Number one, where does that point come from? Number two, is it the point only of this paragraph or the whole book? Three, how does Paul intend for us to feed the white-hot flame of his gift in us?
And fourth, let’s do it. Let’s take how he did it and do it. Okay, that’s what we’re going for, four steps.
Where does this point come from?
Number one, seeing the main point in the text. You’ve just heard me say what I think the main point is, You shouldn’t give a rip what I think the main point is. And you should preach in such a way so that people don’t give a rip what you think the main point is.
All that matters is if they can see it, okay? Preach that way. Preach that way. Your people get bored because they hear you generalize, generalize, generalize. You, you, you show me the text like a dog or whatever. So where do I get it?
I get it from verses 2 Timothy 1:6–8. I’ll read it then show you all the pieces of the point in the text.
For this reason, I remind you to fan the flame of the gift of God which is in you, through the laying on of my hands, for God has given us a spirit not of fear, but of power of love and of self-control. Therefore, do not be ashamed of the testimony of our Lord, nor of me, his prisoner, but share in suffering for the gospel by the power of God.” (2 Timothy 1:6)
Timothy, first part, “Keep on feeding the white-hot flame.” That’s verse six.
First part of the verse: I remind you to fan the flame. All I do is add a couple of words to draw out what’s here. Namely, I’m adding the words white-hot. There’s hot and then there’s hot. You say I got a fever. I’m hot.
I touch your forehead. You’re not hot. Put my hand in a fire, that’s hot. You’re not hot, the fire’s hot. This is the flame here. Jesus spits lukewarm preachers out of his mouth.
There’s hot and then there’s hot and Jesus hates the lukewarm. They gag him. He spits them out. So I add the words white-hot just to get it hot. I’m saying hot, not just hot.
It’s white-hot. Timothy, stir this thing. Breathe on this, use oxygen. Do what you have to do to make this thing burn with white-hot, hot. Paul said in Romans 12:11, “Do not be slothful, but boil in the spirit.”
Boil in the spirit. Don’t fizzle, boil in the spirit. Same idea. So the second thing I do is add the words, “Keep on.” Keep on feeding, Timothy, the white-hot flame. Why do I say keep on?
Because the problem here in this paragraph is not that Timothy is having a sudden, once-in-a-lifetime low, which needs a single fanning.
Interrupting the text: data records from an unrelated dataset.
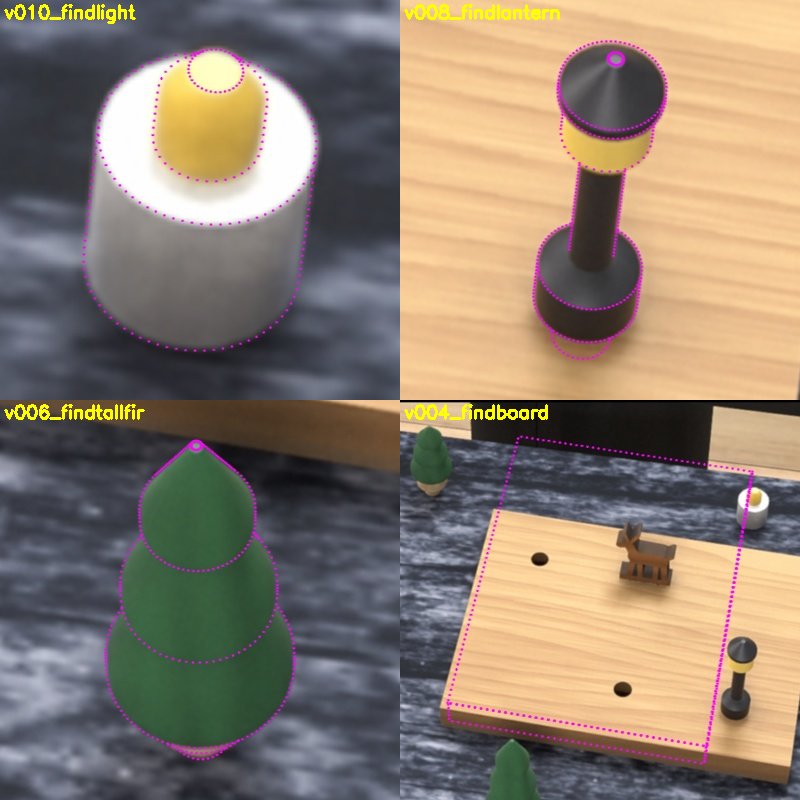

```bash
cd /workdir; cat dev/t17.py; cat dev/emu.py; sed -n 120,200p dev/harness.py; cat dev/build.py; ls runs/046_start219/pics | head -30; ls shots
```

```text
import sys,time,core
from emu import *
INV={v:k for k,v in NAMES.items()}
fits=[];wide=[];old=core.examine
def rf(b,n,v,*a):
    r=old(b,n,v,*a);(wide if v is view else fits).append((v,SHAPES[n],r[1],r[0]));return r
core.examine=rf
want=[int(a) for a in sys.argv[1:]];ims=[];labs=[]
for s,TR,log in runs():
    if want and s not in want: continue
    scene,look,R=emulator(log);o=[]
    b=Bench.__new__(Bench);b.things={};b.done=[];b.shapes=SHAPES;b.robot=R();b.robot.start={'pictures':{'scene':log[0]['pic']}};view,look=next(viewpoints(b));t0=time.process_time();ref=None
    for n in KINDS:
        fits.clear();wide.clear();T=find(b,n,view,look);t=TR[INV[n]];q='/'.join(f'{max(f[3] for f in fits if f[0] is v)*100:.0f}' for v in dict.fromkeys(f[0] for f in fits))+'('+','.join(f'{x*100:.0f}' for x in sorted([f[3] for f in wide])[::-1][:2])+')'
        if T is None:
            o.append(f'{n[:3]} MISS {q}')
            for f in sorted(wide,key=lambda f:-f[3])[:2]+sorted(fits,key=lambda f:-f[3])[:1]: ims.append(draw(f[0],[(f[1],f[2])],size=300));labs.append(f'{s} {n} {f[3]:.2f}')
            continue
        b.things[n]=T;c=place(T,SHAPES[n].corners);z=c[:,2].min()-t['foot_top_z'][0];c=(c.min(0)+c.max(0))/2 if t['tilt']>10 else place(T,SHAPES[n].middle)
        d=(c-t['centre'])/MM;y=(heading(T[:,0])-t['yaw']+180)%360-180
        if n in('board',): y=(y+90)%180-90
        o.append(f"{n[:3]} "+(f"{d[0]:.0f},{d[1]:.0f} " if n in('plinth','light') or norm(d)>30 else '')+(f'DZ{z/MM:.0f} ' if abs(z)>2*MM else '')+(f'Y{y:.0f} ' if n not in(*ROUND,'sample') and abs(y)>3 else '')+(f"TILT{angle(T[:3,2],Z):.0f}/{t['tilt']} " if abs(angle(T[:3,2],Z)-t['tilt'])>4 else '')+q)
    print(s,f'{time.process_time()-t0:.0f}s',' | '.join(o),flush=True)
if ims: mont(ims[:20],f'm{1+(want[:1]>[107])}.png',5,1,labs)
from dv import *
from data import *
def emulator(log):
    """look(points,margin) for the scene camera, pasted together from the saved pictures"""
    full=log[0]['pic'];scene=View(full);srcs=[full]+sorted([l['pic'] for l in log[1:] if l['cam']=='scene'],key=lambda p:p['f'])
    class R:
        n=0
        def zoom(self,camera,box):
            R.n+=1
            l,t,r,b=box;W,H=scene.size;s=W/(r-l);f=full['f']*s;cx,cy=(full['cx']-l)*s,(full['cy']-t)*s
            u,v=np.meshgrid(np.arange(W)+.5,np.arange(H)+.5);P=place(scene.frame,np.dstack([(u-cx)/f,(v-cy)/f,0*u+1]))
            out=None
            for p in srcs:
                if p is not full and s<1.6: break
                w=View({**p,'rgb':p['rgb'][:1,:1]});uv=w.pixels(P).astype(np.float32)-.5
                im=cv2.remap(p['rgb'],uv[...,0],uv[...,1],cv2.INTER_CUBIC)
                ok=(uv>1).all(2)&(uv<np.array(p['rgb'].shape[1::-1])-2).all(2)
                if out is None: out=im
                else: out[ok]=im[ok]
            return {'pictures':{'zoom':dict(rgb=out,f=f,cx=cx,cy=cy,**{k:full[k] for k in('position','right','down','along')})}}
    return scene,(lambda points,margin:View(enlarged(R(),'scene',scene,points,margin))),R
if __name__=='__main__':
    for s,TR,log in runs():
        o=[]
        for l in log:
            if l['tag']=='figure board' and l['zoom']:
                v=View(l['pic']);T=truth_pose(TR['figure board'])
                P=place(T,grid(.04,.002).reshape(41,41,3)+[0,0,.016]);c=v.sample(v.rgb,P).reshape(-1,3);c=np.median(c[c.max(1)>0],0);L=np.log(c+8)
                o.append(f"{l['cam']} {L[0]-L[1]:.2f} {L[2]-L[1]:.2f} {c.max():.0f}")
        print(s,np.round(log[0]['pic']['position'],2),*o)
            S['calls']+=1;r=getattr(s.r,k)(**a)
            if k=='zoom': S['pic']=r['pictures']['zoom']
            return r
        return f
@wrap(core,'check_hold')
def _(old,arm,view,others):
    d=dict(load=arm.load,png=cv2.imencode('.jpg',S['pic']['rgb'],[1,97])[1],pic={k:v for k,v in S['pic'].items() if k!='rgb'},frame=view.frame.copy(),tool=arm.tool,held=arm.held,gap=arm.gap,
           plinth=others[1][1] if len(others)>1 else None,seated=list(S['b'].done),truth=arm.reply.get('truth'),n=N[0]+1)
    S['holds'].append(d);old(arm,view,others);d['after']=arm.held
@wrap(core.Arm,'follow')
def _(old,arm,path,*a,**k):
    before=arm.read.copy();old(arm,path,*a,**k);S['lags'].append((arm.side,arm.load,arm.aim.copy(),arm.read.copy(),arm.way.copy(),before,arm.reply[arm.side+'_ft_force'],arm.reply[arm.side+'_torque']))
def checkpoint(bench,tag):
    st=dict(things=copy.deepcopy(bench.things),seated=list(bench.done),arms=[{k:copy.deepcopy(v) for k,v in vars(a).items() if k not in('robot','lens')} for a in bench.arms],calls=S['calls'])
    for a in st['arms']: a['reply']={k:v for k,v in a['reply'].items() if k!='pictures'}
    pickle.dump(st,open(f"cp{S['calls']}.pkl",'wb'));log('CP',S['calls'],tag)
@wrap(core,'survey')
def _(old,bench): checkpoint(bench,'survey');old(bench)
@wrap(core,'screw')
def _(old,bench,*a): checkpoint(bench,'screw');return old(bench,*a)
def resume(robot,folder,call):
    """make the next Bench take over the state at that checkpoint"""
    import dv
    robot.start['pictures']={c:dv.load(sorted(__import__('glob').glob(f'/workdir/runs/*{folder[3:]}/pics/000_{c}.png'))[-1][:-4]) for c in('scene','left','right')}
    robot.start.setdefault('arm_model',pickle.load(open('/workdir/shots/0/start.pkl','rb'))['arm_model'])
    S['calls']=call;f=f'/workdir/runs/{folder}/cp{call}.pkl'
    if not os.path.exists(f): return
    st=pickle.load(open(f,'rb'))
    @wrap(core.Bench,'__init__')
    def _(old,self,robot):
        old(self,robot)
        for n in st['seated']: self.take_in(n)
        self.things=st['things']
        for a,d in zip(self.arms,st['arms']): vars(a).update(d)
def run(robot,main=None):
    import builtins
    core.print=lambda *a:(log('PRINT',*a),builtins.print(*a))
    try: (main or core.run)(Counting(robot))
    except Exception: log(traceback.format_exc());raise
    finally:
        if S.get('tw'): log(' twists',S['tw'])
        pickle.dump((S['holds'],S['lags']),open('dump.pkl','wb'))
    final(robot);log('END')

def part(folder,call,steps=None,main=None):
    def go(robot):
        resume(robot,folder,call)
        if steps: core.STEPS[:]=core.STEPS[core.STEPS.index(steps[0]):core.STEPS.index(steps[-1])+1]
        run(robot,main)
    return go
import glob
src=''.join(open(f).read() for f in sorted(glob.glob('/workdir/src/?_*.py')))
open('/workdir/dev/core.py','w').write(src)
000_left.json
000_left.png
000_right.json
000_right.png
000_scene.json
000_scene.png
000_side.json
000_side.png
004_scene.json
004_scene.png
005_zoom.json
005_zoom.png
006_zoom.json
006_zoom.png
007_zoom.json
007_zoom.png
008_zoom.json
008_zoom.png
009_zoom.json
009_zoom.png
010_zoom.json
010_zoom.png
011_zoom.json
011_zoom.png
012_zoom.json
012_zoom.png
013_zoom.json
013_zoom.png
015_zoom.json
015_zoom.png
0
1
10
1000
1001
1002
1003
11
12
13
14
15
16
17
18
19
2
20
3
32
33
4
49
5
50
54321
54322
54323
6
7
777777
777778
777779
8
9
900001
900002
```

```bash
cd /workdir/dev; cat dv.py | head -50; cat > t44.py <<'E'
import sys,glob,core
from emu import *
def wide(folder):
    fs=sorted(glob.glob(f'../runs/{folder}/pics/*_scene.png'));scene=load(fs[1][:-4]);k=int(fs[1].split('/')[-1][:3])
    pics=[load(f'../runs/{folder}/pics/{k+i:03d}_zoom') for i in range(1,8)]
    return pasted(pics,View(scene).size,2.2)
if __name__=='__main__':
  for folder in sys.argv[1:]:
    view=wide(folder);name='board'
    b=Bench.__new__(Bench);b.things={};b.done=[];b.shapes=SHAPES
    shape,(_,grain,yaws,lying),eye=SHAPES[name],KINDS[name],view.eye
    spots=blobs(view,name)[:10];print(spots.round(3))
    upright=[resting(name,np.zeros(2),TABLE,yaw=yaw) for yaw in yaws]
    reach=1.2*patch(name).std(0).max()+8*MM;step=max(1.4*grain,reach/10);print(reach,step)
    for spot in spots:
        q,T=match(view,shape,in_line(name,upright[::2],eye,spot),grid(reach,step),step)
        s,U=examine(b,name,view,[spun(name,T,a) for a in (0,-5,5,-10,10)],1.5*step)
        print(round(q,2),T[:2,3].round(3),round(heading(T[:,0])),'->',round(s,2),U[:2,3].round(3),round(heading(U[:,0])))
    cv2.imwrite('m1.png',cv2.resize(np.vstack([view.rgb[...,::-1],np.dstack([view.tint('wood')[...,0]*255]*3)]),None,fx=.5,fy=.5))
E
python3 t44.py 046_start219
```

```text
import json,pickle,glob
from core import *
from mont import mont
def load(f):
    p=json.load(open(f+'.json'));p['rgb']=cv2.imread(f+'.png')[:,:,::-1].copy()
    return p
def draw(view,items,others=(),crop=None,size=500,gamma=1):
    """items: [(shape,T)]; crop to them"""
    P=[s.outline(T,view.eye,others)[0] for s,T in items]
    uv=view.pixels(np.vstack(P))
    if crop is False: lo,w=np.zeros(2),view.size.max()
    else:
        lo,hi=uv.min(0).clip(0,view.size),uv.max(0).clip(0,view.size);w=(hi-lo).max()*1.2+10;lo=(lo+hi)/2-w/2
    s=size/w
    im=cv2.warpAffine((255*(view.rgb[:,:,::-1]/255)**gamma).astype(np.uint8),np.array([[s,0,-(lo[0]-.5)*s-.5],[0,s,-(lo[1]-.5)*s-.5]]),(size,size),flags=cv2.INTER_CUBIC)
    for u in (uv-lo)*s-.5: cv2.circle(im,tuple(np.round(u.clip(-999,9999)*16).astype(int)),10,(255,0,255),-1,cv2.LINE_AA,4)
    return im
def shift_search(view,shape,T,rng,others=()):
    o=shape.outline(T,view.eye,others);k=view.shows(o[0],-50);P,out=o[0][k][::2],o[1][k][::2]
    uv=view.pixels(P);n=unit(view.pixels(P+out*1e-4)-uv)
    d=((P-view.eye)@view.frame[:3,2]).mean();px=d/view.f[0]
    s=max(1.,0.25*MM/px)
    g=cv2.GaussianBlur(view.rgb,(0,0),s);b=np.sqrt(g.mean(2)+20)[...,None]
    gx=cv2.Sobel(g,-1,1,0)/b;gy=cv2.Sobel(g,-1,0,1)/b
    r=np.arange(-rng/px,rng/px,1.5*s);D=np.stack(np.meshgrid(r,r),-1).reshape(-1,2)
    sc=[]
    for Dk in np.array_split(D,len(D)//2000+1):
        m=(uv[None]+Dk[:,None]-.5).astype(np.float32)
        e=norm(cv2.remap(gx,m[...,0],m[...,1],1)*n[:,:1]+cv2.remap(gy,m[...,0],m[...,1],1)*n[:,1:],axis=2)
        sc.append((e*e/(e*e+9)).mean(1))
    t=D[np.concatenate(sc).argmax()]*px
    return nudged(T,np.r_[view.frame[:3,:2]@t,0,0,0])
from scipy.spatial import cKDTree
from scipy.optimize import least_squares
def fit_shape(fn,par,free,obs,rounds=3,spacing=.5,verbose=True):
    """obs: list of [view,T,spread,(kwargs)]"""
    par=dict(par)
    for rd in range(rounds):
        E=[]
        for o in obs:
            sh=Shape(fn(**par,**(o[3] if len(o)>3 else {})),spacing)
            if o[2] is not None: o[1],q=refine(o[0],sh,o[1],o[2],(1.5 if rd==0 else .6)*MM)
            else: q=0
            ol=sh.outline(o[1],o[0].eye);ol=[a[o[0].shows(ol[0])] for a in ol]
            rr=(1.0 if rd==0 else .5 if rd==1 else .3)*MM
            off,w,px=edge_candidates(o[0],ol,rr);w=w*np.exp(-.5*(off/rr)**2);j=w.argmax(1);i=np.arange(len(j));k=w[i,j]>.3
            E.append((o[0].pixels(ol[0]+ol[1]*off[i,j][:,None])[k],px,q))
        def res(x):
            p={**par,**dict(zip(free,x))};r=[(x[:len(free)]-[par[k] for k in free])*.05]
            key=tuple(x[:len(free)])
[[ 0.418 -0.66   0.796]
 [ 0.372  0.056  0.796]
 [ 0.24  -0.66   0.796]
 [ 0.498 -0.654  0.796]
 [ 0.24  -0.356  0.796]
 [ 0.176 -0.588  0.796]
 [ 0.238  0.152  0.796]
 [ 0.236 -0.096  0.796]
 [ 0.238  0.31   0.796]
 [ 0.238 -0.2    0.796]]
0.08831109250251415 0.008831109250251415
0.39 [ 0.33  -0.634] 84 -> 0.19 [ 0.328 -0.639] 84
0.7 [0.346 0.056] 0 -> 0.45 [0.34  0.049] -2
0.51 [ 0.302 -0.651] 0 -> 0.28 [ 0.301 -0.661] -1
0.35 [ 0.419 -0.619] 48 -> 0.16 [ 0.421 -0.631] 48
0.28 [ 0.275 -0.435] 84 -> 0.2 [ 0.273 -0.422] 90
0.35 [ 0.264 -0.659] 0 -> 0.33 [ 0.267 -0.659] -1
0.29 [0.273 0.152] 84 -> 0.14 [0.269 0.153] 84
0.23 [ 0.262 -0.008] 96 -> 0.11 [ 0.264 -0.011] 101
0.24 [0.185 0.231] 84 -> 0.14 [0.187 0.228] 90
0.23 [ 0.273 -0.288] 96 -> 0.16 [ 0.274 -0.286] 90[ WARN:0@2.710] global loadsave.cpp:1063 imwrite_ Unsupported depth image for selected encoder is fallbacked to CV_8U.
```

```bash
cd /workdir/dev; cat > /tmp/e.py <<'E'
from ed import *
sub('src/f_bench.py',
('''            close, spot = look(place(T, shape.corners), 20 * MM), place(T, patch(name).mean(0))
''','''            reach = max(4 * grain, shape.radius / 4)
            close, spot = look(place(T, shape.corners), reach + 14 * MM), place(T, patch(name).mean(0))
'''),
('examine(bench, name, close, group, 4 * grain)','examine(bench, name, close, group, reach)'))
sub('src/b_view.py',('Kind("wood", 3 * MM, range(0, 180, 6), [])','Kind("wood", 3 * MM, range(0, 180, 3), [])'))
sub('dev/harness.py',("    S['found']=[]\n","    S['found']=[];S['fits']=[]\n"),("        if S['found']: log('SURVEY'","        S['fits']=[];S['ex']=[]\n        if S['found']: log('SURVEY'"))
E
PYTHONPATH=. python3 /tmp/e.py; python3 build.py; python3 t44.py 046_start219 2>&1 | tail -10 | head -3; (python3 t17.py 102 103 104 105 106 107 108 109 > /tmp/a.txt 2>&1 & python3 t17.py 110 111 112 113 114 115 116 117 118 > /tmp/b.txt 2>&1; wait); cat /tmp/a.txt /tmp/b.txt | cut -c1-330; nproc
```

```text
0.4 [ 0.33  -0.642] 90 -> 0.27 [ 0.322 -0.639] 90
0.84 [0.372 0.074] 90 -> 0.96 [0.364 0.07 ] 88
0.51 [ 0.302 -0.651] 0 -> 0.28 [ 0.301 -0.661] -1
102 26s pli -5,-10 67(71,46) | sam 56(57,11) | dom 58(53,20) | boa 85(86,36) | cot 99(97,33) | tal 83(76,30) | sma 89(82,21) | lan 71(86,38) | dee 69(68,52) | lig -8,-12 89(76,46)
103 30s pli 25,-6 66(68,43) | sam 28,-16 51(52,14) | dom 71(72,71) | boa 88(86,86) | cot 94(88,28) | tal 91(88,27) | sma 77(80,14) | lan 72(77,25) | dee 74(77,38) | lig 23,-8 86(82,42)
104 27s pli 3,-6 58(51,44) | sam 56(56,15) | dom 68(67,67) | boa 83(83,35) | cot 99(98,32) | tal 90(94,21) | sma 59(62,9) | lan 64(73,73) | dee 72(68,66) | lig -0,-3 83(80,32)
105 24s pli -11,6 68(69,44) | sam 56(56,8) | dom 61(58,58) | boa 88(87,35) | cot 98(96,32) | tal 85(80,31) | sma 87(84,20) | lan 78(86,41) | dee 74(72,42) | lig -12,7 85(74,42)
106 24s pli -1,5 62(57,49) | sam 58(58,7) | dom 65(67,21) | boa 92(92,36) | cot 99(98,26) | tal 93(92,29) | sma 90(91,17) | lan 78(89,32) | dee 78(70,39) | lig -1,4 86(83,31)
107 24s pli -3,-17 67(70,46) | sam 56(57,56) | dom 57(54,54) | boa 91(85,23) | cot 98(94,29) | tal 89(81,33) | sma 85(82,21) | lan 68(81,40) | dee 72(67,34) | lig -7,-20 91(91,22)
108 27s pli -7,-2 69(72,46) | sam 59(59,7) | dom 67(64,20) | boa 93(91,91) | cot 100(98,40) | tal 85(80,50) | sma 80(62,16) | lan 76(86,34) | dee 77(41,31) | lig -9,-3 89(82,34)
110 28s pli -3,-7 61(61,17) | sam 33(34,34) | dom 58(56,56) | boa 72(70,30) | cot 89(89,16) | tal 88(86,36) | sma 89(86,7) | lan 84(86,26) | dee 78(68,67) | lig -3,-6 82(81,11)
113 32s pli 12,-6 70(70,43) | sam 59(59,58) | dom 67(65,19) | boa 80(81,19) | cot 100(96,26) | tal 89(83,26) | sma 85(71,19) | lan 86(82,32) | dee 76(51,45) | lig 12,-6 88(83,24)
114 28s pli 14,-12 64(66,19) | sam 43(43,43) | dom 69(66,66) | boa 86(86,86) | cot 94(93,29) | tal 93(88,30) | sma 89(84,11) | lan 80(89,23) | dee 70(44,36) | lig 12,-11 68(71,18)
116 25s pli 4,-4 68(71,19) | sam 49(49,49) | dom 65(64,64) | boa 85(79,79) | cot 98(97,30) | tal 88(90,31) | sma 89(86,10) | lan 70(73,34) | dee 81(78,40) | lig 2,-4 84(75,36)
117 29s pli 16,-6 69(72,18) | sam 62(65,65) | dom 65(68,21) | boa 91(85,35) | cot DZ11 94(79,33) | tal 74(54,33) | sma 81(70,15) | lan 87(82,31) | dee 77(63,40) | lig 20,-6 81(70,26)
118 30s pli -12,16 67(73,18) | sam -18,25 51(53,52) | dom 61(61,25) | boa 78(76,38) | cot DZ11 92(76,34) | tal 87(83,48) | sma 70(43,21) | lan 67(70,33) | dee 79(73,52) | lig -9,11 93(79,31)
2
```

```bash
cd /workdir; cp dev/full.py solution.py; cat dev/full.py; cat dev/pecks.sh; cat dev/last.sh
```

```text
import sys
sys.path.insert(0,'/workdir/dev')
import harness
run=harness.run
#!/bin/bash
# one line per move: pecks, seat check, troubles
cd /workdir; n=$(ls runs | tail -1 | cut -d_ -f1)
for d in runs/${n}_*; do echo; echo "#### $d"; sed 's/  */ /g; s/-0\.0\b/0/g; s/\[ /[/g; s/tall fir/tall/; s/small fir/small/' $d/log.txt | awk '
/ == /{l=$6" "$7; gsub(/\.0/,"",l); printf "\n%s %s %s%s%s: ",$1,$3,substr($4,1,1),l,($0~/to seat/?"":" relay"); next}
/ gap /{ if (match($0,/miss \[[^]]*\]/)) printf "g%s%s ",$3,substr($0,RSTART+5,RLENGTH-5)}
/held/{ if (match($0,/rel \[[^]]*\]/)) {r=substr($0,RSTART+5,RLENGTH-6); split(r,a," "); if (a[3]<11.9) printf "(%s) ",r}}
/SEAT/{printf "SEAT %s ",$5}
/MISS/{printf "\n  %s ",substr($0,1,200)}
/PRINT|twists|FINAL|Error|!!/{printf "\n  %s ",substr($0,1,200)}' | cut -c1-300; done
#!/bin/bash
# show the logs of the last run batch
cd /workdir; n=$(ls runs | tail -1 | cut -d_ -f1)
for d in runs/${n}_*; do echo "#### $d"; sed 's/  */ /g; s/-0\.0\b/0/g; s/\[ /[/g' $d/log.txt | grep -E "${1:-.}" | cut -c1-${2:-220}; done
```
He’s having a typical repeated low and you do too.
And the present tense of this infinitive means keep on fanning it, Timothy, keep on fanning it. Do whatever you have to do. Get up every morning and do this. Don’t die in the ministry. Don’t go cold in the ministry. So we just add a few words, white-hot, keep on, and you see where I’m getting the point from verse 6.
So Timothy, keep on feeding the white-hot flame. Of what? The gift that is in you. God’s gift is in you. “For this reason,” I’m still in 2 Timothy 1:6, “For this reason, I remind you to fan the flame of the gift of God.”
God gave Timothy a gift and it includes fire. The ongoing existence of that fire depends on Timothy’s obedience to verse 6. That’s the way the gifts of God are: they’re not automatic.
If you obey verse 6, my gift in you will burn. If you don’t, it won’t. Unless you think that God is held hostage by Timothy’s weakness such that he can’t make his gift effective or successful in blessing Timothy’s church in reaching the lost.
I’ll just remind you, and then we’ll see it in the text in a few minutes, that God makes the flame of his gift dependent on the feeding of the flame that Timothy does and He makes the feeding of the flame dependent on His grace. He’s not held hostage by Timothy’s weakness.
But I haven’t shown you that yet, so you shouldn’t believe it. That’s just Augustine. It’s all that is. Who cares about him? Timothy, keep feeding the white-hot flame of God’s gift, namely, the unashamed courage to speak openly and to suffer for the gospel.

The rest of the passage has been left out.